Глава двадцать вторая ВОЙНА, ИЗГНАНИЕ, ДРУЗЬЯ
Глава двадцать вторая ВОЙНА, ИЗГНАНИЕ, ДРУЗЬЯ
When time began to rant and rage…[91]
Первая мировая война ударила и по писателям, жившим за границей.
Джойса она в изрядной мере застала врасплох. Он только что закончил «Портрет художника в юности», начал «Изгнанников» и собирал заметки для «Улисса». Когда 28 июля 1914 года Австрия объявила войну Сербии, он с Джорджо поспешил к британскому консулу, но получил заверения, что никаких оснований для беспокойства нет. Затем он зашел к Борису Фурлану, жившему рядом с итальянским консульством, чтобы посоветоваться. Фурлан как раз был настроен весьма пессимистично, предполагая, что война затянется надолго, но Джойс поделился услышанным в консульстве и настойчиво успокаивал себя, когда вдруг толпа окружила консульство и люди рванулись к флагштоку, чтобы сдернуть флаг Италии. Почти немедленно перед консульством выстроился взвод солдат.
Перепуганный Джойс схватил Джорджо на руки и бросился прочь.
Тяжелее всех из Джойсов пришлось Станислаусу. Теперь это убежденный ирредентист, антиклерикал, либерал и страстный поклонник Гарибальди, критик Священной Римской империи и империи Ватикана; война не сделала его осторожнее, и нашлись люди, обратившие внимание властей на его едкие замечания. Но Станислаус даже отправился с приятелем в турне по линии укреплений Триеста. 9 января 1915 года он был задержан и направлен в австрийский лагерь для интернированных — до самого конца войны.
Джеймса Джойса не тронули и даже оставили в Scuola di Commercio, а Джоакино Венециани взял его вести коммерческую переписку на своей фабрике красок. К нему перешли ученики Станислауса и среди них молодой триестинец Оскар Шварц, такой же скептик, как и Джойс. Но Шварцу его учитель показался еще более странным, особенно после первого урока на виа Донато Браманте.

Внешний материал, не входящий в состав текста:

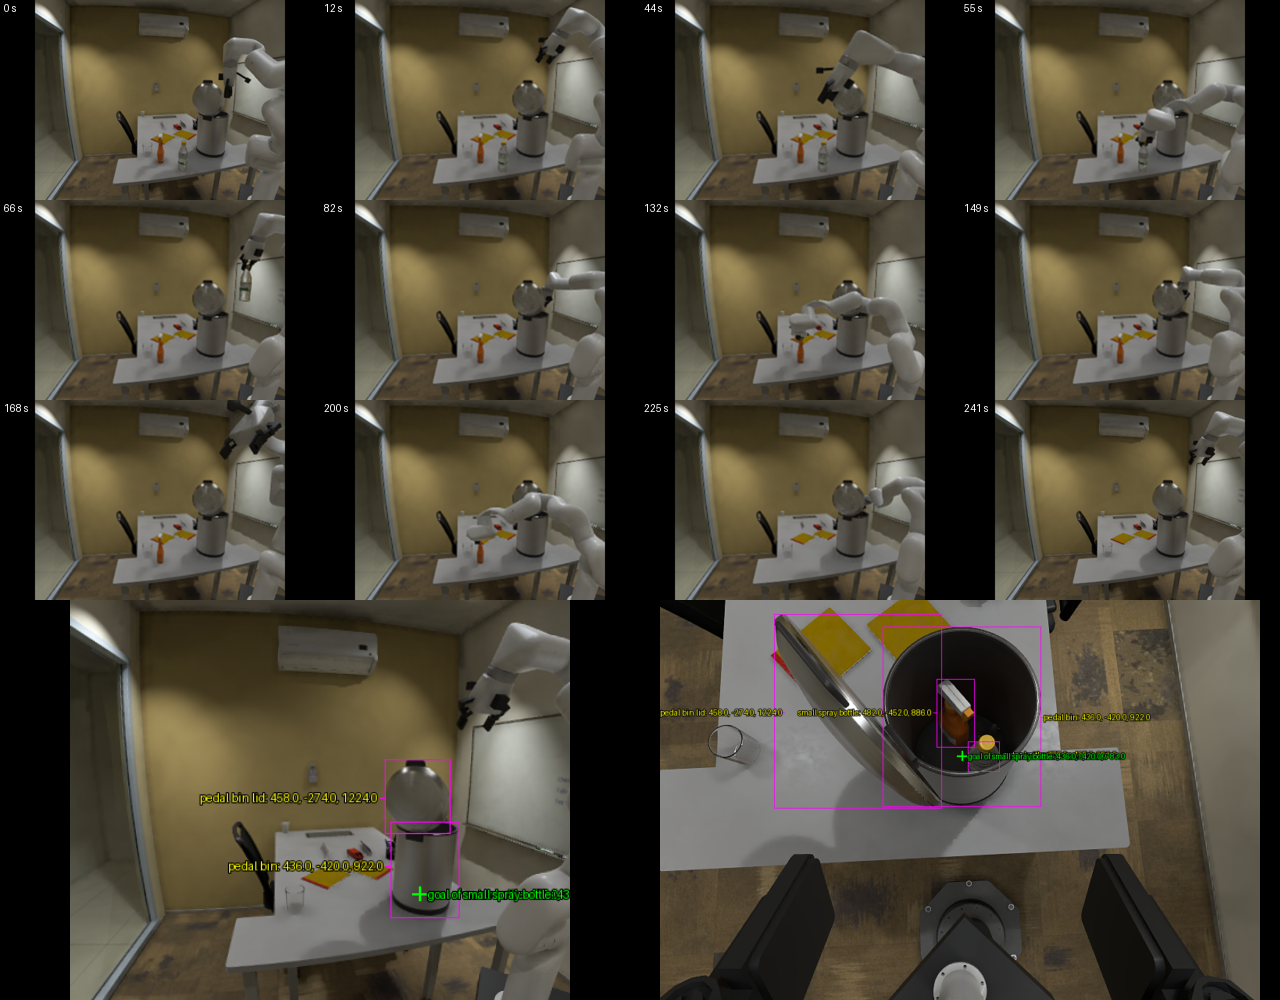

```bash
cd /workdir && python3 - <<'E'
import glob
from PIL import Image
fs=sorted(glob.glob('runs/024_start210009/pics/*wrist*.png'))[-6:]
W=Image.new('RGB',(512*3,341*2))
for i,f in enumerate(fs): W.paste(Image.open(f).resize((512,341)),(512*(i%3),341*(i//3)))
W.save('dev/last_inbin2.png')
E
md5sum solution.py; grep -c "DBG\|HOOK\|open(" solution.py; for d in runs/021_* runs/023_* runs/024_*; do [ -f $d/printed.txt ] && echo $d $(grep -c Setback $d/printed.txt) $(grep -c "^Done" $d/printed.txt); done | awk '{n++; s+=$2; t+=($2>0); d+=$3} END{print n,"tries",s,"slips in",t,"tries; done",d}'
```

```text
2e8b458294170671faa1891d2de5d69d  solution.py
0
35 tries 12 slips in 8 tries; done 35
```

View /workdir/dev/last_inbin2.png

Длинная комната с множеством стульев, пианино, дымок тлеющих благовоний, а на столике для чтения, сделанном в стиле церковных подставок под книги, лежит переплетенный в пергамент, наподобие молитвенника, экземпляр «Камерной музыки» — тот самый, который Джойс еще в Дублине заказывал для Норы. Вместо икон висели фото нескольких скульптур Ивана Мештровича с прошлогоднего венецианского биеннале. Джойс вырезал их из каталога, заказал рамки и остекление, наклеил собственноручно выписанные названия. На одной была крестьянка с вздутым животом, лицо искажали родовые муки, с жидких волос сползал растрепанный парик. Под снимком была надпись «Dura Mater» — «Упорная мать». На второй мать с исхудалым младенцем у обвислой груди — «Pia Mater», «Скорбящая мать». Третья изображала статую уродливой старухи, и на этой раме Джойс вырезал строку из пятой песни дантевского «Ада»: «А там Елена, тягостных времен/ Виновница…»[92] Шварц возмутился:
— И это Елена?
Джойс со смехом посчитал ему, сколько лет Елена прожила с Менелаем, прежде чем сбежала к Парису, сколько провела в Трое, а потом снова в Спарте, у Телемаха, и подвел итог чудовищной цифрой возраста Елены, когда ее в аду встречает Алигьери. Шварц упрямился:
— И все равно она остается навечно прекраснейшей из женщин, которой восхищались старцы у врат! Вы убили Елену!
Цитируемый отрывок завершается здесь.